Can anyone help me with the following problem?
Let $W(t), t\geq 0$ be a Brownian motion with filtration:$F(t)$. Let $0\leq s\leq t$.
1- Show that $E\left [ W^{3}(t)\mid F(s) \right ]=W^{3}(s)+3(t-s)W(s)$. where $E\left [ (*)\mid* \right ]$ is the conditional expectation.
2- Show that: $ W^{3}(t)-3\int_{0}^{t}W(u)du$ is a Martingale.
For the First Part: I tried the following: $E\left [ W^{3}(t)\mid F(s) \right ]=E\left [ W^{3}(t)-W^{3}(s)+W^{3}(s) \right ]=E\left [ W^{3}(t)-W^{3}(s) \right ]+E\left [W^{3}(s) \right ]=E\left [ (W(s)-W(t))^{3} +3W(t)W(s)(W(t)-W(s))\right ]+W^{3}(s)=...$
I couldn't move from that point. Can anyone write in detail how I can complete the solution.

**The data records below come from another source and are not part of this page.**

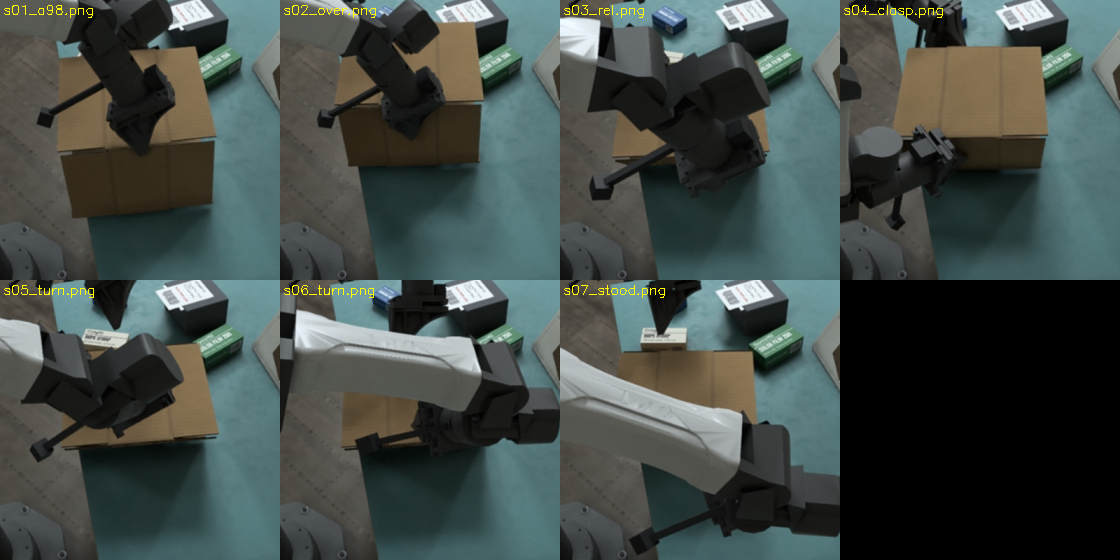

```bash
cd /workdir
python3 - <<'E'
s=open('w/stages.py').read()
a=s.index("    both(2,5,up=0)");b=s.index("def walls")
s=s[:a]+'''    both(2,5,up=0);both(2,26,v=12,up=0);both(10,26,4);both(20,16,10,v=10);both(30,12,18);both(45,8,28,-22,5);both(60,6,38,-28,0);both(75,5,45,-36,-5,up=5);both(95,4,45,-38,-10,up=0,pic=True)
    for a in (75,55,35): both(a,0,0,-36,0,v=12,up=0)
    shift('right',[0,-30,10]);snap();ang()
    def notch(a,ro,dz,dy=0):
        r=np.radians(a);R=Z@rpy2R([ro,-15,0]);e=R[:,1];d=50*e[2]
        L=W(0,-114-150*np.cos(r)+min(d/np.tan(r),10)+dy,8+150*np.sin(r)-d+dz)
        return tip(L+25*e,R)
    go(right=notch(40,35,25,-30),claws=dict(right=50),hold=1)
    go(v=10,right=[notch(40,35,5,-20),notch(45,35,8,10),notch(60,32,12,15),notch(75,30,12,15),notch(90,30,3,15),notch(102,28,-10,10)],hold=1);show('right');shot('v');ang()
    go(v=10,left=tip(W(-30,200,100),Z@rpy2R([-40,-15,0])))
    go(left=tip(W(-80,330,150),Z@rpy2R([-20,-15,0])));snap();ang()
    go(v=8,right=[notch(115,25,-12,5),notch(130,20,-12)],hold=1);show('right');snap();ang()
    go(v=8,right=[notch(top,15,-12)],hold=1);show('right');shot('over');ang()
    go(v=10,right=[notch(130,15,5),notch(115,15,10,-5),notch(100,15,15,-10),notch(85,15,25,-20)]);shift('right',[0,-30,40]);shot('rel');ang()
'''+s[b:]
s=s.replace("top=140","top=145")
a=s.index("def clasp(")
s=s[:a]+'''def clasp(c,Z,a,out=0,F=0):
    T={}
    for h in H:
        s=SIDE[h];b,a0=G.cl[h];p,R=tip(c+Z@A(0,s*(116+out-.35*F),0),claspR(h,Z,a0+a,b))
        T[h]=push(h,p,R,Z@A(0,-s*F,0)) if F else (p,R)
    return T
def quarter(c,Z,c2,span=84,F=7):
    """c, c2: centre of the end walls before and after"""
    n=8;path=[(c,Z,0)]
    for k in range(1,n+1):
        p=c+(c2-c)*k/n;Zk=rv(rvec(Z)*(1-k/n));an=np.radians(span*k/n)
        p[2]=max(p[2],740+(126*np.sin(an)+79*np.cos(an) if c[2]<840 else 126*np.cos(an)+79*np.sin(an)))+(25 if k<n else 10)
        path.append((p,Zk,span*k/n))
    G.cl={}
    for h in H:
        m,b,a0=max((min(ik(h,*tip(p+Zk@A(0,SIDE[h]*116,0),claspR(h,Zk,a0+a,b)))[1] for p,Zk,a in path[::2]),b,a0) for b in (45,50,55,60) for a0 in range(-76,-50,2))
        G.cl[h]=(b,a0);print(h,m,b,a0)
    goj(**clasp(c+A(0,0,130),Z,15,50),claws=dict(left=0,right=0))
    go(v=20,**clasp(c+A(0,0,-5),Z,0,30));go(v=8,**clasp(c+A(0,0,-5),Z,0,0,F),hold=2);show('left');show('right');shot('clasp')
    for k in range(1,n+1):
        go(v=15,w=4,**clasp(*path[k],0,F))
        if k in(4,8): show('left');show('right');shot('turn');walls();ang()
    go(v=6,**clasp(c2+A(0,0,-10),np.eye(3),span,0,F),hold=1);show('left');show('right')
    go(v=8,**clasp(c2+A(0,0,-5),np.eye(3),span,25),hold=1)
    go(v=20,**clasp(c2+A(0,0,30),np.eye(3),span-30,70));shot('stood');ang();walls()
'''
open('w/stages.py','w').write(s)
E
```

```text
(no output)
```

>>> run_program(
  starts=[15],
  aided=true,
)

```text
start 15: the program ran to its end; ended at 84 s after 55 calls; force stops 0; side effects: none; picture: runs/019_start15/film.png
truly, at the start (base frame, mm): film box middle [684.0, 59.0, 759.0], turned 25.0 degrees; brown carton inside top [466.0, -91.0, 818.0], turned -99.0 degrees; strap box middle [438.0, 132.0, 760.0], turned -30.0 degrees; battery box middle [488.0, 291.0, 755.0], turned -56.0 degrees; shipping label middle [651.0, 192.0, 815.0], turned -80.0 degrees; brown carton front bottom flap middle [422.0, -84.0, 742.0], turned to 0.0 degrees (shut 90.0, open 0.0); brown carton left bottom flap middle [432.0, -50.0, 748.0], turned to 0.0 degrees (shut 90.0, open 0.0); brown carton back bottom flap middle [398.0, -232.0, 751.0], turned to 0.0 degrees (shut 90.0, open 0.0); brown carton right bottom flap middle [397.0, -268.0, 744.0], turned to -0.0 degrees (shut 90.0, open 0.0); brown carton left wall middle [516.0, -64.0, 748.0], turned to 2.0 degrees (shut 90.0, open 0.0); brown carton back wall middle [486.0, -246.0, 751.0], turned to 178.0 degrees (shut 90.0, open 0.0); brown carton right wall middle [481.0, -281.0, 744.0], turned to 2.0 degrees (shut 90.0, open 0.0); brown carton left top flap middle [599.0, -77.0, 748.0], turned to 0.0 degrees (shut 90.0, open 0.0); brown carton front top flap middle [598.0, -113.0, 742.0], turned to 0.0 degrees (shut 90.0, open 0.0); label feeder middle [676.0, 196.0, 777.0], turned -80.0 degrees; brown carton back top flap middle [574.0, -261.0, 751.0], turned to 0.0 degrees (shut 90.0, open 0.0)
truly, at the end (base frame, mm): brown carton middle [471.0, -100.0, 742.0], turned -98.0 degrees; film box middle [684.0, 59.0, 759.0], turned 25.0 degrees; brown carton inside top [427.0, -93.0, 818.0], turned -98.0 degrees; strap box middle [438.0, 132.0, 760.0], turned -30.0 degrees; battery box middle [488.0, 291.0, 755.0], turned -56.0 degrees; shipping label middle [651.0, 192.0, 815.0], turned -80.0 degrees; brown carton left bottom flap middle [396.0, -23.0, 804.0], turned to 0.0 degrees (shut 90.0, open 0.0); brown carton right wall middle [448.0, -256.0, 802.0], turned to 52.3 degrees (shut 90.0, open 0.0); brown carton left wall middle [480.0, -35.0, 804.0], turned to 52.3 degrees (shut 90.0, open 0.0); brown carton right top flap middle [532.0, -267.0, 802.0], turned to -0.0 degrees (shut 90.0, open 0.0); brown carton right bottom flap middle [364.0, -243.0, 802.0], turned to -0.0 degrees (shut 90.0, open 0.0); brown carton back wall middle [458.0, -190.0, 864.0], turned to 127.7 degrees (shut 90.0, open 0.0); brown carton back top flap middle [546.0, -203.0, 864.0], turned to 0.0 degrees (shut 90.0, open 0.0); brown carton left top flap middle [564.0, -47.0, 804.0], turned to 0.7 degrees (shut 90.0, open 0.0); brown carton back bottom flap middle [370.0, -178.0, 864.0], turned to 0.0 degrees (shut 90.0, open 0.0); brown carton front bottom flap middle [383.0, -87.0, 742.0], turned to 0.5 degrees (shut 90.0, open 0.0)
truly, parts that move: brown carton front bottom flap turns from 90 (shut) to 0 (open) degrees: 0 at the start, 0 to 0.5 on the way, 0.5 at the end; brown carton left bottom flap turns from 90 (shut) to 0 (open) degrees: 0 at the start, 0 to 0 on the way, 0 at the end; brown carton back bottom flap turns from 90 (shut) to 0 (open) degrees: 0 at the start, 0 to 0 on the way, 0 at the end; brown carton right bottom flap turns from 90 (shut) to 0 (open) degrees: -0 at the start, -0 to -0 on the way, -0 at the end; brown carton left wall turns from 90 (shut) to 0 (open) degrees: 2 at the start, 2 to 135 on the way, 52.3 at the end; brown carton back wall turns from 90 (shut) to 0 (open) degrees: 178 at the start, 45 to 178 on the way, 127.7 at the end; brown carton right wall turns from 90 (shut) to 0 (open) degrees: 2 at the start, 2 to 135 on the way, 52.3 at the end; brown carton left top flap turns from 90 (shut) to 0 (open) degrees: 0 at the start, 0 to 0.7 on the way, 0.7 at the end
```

For the second part: I did the following $E\left [ W^{3}(t)-3\int_{0}^{t}W(u)du\mid F(s) \right ]=E\left [ W^{3}(t) \mid F(s)\right ]-3E\left [ \int_{0}^{t}W(u)du\mid F(s) \right ]=W^{3}(s)+3(t-s)W(s)-3\int_{0}^{t}E\left [ W(t)\mid F(s) \right ]du$.
Can anyone let me know how to finish my proof?